To monetize D-ID output cleanly — no watermark, full commercial rights — you need Pro, $16/mo (billed yearly). That’s the plan we’d actually pay for if this were our channel.

D-ID monetization FAQ

Can you legally monetize D-ID's free tier on YouTube?
Not as-is. The free tier is a 14-day trial only, stamped with a full-screen D-ID watermark and limited to personal/evaluation use, so you cannot legally monetize anything you make on it. To monetize safely you need Pro, $16/mo (billed yearly). D-ID is a clean way to turn a still photo plus a script into a talking-avatar video, but its free tier is a trial trap for monetizing creators: watermarked and non-commercial. To use clips on a monetized channel you need the Pro plan, since even the cheaper Lite plan keeps the watermark and the non-commercial restriction.
Does D-ID put a watermark on free exports?
Every video produced on the free 14-day trial carries a full-screen D-ID watermark, so trial output is meant for evaluation, not publishing. The watermark is not removed by the cheaper Lite plan ($4.7/mo billed yearly, ~$5.9 monthly) either — it persists there as well. The watermark is only removed on the Pro plan ($16/mo billed yearly, or ~$29/mo month-to-month) and above, which is the first tier that gives you clean, publishable clips.
What does D-ID's free license actually allow?
The free trial is licensed for personal and evaluation use only and carries no commercial-use rights, so anything you make on it cannot legally be monetized. The Lite plan is cheaper than Pro but still does not grant a commercial license, meaning it is not safe for monetized content despite the lower price. Commercial use rights begin at the Pro plan ($16/mo billed yearly / $191 per year, or about $29/mo month-to-month), which is the cheapest plan that both removes the watermark and grants a commercial-use license. Higher tiers such as Advanced ($108/mo on annual billing) also carry the commercial license.
Can I monetize D-ID videos made on the free plan?

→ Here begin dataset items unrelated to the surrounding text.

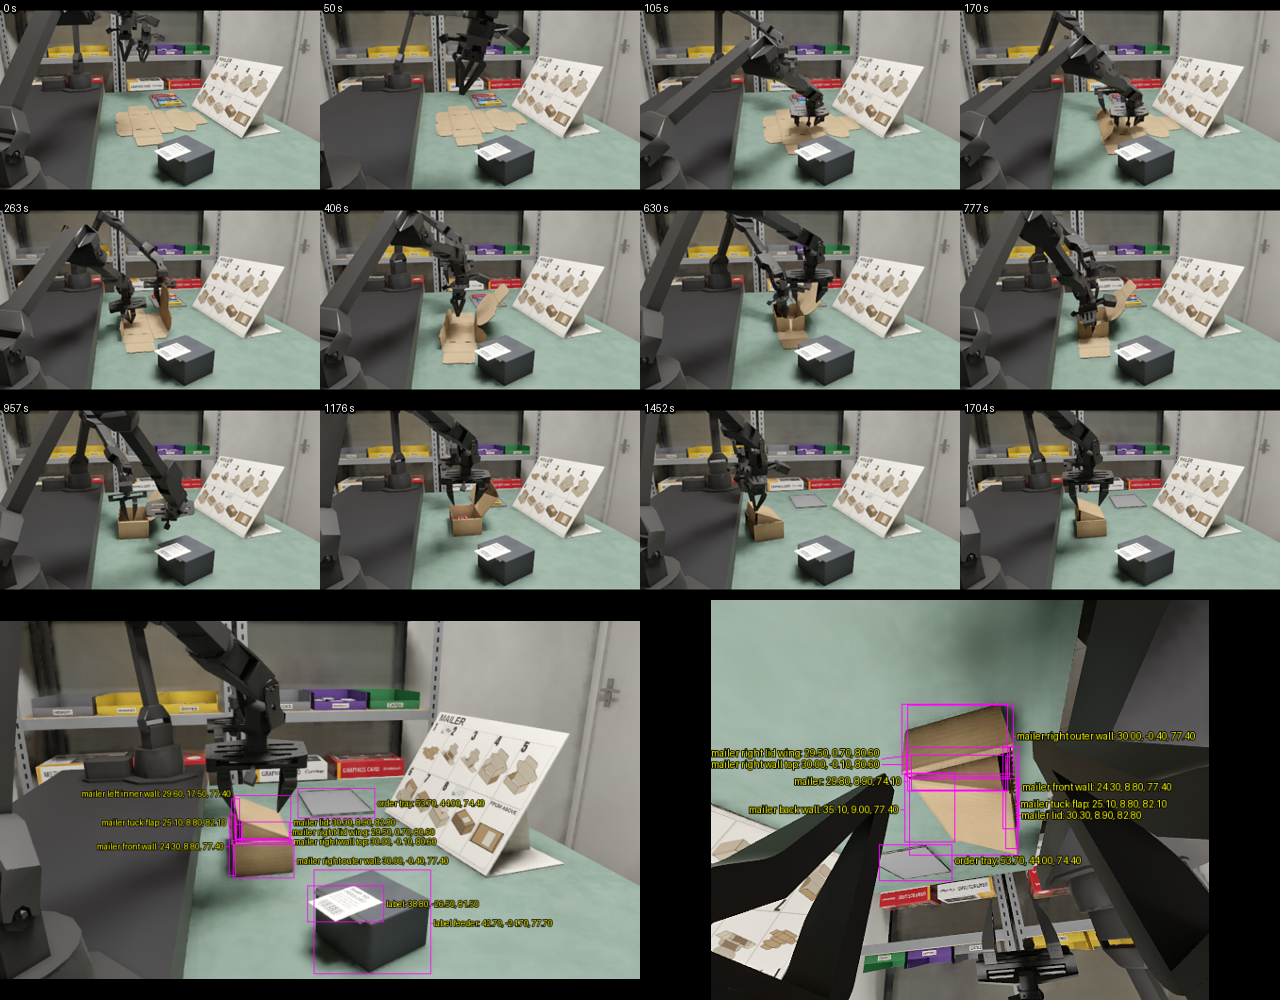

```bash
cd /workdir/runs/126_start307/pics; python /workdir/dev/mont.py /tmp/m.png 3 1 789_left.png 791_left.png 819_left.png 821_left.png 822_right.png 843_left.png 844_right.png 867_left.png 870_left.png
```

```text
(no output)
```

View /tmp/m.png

No. The free tier is a 14-day trial only, every clip carries a full-screen D-ID watermark, and the license is personal/evaluation use only with no commercial rights. You cannot legally put that output on a monetized channel.
Is the cheaper Lite plan safe for monetized content?
No. Lite ($4.7/mo billed yearly, ~$5.9 monthly) is cheaper than Pro, but it still keeps the D-ID watermark and does not grant a commercial-use license, so it is not monetization-safe.